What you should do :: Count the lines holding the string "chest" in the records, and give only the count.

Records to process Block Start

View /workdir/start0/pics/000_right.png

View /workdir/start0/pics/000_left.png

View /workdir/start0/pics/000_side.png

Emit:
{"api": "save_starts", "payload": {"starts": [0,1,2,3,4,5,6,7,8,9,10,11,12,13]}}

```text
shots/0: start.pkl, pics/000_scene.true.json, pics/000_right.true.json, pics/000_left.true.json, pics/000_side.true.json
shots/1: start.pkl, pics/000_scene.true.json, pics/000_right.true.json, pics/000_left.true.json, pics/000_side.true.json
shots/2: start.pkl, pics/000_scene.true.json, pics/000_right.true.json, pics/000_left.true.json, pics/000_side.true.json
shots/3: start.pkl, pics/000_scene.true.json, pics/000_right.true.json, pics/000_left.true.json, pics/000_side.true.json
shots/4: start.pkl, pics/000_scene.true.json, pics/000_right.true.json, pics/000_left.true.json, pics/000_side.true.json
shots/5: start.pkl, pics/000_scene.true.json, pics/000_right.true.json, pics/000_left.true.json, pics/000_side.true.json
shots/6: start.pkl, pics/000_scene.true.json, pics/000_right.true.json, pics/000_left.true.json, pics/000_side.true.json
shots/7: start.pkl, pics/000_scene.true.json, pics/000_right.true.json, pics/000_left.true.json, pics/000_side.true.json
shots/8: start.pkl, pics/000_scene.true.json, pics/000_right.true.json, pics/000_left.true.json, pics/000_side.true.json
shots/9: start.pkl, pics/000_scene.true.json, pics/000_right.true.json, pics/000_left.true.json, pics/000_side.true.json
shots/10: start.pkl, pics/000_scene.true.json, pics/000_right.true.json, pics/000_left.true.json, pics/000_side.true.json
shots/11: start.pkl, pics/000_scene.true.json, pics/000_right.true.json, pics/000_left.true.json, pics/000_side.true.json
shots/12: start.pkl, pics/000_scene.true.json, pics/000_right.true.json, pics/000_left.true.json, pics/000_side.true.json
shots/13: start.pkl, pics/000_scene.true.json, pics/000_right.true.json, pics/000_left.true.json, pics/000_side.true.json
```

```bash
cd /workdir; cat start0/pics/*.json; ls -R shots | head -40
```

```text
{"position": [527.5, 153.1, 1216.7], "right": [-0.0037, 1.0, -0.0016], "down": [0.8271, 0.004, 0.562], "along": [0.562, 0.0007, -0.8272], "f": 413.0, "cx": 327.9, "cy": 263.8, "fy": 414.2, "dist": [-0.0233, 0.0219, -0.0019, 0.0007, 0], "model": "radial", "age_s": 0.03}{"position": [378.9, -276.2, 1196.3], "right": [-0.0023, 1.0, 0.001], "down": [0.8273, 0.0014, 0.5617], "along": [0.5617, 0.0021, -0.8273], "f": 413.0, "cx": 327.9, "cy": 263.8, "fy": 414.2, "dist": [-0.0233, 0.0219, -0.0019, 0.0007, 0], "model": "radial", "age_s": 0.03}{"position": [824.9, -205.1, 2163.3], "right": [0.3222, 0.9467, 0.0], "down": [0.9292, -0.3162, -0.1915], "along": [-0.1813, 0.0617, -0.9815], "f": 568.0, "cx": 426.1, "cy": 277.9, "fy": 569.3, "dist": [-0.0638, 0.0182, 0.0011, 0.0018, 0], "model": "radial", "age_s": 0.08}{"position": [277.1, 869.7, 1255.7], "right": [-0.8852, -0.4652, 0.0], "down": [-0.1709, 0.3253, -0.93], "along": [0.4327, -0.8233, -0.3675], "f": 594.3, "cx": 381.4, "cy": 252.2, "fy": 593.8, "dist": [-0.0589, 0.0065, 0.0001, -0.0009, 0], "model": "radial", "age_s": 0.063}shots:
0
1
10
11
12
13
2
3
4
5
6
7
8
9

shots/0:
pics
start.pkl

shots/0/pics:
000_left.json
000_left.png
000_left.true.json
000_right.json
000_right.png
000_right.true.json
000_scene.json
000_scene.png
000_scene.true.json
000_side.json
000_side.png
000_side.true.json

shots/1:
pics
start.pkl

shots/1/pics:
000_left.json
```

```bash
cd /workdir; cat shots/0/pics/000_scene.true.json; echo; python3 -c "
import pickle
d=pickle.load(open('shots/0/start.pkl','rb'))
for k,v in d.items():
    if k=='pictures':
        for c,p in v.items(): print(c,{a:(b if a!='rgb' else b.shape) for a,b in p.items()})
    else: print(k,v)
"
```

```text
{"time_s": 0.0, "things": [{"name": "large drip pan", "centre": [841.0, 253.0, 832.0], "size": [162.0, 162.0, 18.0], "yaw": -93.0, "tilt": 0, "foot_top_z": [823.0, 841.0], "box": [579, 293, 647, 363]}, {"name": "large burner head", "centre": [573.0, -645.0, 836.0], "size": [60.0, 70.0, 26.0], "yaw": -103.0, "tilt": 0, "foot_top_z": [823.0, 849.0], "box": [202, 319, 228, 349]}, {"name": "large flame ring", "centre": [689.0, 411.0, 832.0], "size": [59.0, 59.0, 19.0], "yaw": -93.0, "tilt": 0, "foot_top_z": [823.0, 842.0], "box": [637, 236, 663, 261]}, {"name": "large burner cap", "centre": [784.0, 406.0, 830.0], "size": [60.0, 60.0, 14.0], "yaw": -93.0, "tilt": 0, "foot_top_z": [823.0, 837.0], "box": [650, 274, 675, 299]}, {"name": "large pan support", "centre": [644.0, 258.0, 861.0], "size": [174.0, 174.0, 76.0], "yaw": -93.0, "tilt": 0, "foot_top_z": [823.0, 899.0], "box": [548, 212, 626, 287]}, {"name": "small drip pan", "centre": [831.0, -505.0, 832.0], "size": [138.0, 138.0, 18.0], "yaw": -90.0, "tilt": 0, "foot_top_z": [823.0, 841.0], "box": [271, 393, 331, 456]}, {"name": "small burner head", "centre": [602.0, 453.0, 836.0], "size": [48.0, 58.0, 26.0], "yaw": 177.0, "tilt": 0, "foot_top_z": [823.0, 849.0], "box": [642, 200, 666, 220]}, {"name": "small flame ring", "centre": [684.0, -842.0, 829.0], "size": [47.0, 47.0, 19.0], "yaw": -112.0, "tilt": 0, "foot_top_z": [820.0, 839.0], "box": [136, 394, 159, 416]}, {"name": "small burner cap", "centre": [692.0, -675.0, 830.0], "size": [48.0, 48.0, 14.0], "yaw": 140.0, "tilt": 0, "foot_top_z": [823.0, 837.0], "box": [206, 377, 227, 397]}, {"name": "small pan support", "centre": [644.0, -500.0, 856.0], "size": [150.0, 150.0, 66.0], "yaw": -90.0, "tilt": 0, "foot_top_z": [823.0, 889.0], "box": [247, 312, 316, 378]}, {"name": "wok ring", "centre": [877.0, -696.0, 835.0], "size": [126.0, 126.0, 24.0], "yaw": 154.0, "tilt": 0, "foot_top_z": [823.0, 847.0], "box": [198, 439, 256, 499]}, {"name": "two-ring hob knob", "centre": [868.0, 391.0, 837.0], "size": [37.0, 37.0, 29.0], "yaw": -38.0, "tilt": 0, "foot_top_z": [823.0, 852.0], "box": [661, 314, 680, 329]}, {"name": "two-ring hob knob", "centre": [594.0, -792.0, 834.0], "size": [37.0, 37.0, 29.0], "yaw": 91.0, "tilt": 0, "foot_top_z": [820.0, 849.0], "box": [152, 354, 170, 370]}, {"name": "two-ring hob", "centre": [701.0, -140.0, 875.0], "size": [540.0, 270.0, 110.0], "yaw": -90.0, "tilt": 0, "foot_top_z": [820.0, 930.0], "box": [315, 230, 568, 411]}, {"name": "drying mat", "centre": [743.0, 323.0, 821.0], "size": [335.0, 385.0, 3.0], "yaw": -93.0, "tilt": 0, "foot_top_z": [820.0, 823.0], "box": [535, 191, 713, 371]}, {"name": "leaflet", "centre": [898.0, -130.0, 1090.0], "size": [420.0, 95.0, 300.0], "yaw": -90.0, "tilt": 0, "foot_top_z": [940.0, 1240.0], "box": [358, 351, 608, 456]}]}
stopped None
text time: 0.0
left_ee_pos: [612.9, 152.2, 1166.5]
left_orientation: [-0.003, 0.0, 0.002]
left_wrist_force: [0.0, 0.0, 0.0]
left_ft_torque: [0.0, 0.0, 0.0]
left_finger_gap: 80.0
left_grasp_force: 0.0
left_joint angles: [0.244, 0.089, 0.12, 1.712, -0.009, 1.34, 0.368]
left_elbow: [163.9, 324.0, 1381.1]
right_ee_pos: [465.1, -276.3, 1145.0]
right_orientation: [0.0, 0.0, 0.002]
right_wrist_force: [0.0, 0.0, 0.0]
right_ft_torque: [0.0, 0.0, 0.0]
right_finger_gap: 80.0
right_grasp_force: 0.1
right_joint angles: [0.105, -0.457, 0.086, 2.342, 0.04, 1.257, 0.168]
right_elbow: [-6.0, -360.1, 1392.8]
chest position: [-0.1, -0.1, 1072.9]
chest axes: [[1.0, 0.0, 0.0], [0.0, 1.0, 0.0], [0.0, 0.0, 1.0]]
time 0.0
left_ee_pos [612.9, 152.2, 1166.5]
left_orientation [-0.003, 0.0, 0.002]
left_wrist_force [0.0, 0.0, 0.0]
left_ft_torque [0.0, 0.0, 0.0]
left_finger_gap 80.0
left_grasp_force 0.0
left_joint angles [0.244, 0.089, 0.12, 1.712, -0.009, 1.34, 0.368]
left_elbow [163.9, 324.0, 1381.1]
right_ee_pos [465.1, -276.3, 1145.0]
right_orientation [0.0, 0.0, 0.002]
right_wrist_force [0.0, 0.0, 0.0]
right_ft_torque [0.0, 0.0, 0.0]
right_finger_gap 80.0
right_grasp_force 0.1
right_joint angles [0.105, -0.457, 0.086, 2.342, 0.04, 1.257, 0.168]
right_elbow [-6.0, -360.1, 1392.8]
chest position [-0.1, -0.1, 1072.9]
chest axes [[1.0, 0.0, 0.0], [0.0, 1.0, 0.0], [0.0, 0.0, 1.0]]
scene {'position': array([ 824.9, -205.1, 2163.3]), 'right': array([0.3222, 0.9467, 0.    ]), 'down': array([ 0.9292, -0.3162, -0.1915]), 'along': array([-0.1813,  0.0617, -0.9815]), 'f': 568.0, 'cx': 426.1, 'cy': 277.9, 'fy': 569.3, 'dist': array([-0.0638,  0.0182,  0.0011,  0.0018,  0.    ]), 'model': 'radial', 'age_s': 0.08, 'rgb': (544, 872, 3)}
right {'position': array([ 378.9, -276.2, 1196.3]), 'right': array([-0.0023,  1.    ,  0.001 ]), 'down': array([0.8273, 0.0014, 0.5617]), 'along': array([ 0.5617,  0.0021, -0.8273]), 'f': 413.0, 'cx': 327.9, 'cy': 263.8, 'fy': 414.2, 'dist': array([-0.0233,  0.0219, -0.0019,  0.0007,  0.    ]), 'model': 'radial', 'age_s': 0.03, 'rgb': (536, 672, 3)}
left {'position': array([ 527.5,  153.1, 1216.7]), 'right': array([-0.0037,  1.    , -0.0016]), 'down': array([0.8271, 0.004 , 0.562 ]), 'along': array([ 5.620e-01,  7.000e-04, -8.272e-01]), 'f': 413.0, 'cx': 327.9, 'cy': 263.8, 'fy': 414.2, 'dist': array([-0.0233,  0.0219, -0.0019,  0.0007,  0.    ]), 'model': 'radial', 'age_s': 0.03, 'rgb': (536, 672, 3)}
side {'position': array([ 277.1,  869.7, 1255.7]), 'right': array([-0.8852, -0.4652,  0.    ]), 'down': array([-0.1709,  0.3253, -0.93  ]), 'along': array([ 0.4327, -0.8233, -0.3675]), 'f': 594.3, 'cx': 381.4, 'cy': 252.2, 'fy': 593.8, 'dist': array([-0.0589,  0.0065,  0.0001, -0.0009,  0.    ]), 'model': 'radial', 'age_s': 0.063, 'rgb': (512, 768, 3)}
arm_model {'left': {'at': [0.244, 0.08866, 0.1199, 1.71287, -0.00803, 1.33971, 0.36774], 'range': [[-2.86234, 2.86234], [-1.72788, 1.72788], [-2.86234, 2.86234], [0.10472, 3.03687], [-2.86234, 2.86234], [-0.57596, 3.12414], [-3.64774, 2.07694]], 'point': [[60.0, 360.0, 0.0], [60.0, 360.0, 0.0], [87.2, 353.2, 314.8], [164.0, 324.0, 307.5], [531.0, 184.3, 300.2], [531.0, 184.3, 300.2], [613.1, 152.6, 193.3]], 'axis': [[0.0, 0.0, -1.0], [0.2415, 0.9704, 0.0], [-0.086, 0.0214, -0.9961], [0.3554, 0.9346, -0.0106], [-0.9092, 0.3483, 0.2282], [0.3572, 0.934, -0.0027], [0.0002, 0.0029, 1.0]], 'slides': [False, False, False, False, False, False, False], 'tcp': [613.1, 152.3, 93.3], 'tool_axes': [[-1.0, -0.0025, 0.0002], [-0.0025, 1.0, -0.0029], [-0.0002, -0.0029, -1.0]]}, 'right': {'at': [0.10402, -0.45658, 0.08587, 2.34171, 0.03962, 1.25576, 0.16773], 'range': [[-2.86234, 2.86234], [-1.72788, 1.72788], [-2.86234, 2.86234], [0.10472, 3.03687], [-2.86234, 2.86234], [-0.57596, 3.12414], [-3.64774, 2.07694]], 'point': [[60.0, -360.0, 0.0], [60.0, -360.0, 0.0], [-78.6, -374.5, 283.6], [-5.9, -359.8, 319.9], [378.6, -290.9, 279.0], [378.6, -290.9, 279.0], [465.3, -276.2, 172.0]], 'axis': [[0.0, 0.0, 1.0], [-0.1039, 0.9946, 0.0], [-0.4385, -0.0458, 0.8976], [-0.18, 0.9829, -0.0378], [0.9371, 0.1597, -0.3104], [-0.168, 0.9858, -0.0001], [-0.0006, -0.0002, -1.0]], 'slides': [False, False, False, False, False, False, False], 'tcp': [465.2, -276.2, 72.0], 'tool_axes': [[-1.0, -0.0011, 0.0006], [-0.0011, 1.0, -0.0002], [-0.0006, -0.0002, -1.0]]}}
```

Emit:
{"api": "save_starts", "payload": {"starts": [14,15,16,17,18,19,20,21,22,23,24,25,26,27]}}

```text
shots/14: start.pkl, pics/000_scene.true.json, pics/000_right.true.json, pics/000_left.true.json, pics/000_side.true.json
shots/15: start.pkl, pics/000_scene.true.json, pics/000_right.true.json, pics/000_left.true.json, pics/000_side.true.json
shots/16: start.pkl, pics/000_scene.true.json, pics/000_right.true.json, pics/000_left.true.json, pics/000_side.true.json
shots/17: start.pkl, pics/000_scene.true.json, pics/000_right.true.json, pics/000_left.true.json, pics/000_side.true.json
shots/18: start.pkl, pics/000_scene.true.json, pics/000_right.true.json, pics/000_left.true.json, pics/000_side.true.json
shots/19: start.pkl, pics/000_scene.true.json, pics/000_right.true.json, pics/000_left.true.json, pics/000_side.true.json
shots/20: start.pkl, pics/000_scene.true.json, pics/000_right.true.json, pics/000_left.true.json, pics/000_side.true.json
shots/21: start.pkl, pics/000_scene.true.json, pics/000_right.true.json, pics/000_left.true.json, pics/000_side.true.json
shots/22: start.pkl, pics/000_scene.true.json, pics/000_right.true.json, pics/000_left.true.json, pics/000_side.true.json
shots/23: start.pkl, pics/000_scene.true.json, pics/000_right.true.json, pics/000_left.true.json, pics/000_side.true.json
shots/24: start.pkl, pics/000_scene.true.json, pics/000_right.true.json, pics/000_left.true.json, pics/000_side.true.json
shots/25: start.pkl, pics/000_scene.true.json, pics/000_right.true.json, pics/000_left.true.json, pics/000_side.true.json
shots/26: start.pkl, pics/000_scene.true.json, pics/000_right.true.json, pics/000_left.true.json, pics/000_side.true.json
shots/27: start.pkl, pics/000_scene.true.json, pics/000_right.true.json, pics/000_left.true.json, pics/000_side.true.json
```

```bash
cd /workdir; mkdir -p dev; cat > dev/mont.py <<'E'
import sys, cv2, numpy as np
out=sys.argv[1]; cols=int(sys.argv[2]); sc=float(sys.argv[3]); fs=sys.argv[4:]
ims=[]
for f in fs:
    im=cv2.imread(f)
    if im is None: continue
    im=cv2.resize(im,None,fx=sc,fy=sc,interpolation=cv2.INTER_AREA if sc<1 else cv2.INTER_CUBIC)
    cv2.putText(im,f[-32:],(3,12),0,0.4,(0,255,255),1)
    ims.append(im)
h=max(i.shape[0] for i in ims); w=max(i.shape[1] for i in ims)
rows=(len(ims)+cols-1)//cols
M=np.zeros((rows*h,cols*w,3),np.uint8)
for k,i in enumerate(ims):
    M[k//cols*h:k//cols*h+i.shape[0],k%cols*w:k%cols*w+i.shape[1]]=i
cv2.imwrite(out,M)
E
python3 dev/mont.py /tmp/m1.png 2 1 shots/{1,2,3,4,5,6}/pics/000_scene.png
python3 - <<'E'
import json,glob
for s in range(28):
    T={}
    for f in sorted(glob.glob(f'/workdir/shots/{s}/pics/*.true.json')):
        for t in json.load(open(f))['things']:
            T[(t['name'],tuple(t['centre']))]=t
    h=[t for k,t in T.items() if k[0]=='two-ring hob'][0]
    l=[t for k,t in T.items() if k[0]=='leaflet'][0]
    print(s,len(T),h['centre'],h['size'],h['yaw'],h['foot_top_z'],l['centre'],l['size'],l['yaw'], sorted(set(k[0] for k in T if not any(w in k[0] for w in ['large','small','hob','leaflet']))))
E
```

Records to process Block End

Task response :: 4